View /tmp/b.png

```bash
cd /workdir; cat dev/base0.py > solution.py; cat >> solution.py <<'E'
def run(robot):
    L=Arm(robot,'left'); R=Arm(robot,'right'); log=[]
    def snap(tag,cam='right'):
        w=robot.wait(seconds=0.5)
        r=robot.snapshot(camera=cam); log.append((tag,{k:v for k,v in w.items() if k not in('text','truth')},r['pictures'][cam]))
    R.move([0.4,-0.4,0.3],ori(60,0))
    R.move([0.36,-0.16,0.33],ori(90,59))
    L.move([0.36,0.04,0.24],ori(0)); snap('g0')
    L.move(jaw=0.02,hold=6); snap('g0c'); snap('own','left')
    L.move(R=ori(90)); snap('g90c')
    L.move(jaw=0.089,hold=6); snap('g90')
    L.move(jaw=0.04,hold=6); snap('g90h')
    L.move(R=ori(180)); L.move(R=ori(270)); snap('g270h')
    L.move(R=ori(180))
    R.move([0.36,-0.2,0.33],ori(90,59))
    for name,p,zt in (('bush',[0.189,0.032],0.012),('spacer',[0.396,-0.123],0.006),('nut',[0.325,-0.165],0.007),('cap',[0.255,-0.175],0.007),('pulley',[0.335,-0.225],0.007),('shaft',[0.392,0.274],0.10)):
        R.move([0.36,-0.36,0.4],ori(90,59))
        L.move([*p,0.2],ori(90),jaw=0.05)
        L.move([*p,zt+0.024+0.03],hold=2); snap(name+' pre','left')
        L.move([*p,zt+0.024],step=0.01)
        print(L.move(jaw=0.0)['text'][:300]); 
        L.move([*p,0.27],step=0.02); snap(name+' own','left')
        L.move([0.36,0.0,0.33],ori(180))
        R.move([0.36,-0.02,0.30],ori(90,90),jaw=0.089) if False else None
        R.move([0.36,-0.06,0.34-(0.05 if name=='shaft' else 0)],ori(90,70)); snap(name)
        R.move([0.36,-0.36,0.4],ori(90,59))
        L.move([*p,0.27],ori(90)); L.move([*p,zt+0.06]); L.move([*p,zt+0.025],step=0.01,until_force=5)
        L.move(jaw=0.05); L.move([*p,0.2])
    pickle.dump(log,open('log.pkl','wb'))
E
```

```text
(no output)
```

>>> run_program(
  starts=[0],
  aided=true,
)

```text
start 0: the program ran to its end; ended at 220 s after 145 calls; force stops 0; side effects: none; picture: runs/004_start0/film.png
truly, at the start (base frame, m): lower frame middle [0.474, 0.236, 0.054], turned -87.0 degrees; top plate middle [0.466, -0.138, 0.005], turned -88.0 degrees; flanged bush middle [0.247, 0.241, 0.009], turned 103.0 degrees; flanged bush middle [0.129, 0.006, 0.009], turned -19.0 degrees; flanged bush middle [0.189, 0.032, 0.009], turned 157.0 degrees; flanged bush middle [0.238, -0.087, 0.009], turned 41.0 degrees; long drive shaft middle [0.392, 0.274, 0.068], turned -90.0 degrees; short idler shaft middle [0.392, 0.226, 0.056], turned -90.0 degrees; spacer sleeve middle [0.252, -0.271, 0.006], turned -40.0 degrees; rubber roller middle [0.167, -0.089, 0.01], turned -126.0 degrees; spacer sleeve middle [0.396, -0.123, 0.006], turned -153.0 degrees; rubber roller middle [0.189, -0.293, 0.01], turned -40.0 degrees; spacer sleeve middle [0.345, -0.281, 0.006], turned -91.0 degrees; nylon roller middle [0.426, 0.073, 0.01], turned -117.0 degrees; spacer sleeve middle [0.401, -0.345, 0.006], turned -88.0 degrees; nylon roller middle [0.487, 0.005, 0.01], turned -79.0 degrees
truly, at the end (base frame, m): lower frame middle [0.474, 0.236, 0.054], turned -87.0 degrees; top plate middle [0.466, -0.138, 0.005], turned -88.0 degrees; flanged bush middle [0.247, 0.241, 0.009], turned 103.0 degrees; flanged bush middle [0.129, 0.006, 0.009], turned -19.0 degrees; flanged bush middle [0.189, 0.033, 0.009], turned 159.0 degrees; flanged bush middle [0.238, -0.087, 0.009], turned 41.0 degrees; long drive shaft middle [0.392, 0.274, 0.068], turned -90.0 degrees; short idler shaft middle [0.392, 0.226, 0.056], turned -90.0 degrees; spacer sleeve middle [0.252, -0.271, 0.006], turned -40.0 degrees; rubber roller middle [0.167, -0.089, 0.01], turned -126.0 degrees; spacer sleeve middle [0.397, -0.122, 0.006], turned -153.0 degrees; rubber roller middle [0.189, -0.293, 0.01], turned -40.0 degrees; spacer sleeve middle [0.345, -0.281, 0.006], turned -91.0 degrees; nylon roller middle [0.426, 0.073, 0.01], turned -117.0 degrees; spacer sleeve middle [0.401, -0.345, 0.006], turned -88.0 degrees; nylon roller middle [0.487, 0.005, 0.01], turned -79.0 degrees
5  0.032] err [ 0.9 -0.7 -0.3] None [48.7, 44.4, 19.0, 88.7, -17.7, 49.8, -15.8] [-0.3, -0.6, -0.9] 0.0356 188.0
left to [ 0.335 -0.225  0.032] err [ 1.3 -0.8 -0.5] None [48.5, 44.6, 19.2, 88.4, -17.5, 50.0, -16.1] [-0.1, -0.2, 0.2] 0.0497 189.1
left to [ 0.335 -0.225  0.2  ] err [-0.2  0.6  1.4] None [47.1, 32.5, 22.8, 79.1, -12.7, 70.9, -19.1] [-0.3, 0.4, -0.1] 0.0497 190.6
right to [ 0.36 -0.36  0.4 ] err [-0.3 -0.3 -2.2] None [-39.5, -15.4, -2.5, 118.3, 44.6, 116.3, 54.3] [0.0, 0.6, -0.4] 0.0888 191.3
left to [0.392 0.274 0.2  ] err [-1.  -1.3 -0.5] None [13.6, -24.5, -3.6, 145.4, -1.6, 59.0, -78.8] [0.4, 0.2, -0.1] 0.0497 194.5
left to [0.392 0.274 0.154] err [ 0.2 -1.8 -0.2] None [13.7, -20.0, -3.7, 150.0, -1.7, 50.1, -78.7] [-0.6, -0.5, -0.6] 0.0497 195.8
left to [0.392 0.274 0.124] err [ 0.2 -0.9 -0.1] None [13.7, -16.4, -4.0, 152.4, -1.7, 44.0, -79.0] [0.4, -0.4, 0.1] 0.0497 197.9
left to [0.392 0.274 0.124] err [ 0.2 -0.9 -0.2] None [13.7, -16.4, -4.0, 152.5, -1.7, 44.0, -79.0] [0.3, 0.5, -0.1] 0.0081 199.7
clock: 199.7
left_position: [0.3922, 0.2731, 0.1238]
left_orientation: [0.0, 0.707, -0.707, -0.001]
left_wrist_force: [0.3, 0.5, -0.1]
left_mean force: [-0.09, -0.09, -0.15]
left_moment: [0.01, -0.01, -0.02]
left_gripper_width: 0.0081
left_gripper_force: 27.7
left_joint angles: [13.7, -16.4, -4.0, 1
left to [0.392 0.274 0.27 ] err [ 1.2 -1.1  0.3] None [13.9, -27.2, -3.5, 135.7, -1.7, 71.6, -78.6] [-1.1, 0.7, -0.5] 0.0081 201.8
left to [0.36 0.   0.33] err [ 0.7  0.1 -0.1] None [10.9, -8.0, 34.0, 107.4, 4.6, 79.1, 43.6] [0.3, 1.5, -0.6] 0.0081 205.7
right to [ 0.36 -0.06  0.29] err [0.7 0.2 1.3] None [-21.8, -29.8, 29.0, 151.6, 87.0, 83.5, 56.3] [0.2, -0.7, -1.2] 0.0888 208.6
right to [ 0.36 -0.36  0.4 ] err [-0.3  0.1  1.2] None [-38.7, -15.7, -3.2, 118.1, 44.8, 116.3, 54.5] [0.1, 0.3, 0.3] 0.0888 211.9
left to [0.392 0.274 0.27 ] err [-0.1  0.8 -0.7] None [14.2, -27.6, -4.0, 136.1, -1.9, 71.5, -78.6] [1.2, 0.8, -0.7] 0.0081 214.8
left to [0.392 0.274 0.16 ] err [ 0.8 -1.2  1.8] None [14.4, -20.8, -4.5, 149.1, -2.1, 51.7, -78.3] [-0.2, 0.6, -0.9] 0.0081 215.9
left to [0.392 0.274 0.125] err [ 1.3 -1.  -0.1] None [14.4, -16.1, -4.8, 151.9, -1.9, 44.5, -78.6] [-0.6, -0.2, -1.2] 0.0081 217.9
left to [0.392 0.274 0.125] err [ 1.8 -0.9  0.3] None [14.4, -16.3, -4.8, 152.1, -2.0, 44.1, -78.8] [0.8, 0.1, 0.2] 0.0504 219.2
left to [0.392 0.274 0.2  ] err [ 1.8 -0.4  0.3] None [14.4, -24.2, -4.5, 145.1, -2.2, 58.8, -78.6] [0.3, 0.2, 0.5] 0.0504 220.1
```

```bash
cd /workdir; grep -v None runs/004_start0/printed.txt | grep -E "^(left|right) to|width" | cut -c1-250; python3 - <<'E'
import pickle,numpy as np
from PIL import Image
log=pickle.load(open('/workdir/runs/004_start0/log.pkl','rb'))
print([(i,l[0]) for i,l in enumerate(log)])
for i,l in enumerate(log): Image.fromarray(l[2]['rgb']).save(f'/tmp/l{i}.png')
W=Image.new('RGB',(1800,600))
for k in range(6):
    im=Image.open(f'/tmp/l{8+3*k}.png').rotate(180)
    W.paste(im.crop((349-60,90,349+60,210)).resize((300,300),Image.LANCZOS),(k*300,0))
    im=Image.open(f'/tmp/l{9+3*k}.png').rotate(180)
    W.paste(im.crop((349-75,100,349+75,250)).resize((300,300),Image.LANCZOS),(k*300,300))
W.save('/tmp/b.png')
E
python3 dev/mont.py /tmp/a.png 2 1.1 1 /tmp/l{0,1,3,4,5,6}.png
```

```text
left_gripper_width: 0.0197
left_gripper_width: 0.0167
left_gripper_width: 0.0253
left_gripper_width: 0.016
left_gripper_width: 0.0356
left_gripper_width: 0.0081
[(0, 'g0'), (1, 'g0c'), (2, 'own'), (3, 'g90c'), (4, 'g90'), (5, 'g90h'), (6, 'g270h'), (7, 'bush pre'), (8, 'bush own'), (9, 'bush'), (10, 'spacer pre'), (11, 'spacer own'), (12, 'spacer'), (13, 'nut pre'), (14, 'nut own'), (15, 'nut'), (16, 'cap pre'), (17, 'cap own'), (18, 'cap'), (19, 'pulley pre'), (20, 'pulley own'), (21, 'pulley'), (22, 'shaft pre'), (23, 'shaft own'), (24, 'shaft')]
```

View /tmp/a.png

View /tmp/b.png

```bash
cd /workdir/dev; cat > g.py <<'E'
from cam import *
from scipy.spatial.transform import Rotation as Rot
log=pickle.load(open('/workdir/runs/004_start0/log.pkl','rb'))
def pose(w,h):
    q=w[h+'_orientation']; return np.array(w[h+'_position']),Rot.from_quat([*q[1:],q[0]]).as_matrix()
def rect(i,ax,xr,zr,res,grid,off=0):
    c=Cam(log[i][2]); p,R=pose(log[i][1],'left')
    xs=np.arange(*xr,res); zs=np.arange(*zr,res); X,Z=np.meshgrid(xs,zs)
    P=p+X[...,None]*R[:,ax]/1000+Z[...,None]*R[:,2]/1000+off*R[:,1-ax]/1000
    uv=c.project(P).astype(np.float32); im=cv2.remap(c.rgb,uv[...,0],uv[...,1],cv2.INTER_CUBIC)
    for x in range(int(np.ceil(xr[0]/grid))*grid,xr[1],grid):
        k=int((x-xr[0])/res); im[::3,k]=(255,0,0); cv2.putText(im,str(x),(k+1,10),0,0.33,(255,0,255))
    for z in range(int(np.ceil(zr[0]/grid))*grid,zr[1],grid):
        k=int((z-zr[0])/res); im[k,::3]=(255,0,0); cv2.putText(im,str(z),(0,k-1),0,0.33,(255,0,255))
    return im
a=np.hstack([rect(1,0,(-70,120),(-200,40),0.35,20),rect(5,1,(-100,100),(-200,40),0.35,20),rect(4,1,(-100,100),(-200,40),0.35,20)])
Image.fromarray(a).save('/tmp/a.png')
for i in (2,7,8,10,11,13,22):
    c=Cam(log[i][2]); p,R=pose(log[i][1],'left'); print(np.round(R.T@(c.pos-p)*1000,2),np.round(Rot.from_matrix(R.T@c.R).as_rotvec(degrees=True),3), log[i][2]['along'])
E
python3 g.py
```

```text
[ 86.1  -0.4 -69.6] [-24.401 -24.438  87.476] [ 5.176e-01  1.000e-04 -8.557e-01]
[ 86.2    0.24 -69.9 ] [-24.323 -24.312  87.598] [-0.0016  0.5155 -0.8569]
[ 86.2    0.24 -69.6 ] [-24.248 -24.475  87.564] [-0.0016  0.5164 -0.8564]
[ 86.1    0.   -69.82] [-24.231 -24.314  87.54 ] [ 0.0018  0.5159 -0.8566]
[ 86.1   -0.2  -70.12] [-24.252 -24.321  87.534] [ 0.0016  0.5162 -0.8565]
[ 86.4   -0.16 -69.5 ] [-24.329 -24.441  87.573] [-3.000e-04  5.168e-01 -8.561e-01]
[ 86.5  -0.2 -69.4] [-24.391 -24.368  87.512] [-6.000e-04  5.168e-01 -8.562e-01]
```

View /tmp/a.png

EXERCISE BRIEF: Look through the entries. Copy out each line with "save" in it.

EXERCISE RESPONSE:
for i,l in enumerate(log): Image.fromarray(l[2]['rgb']).save(f'/tmp/l{i}.png')
W.save('/tmp/b.png')
Image.fromarray(a).save('/tmp/a.png')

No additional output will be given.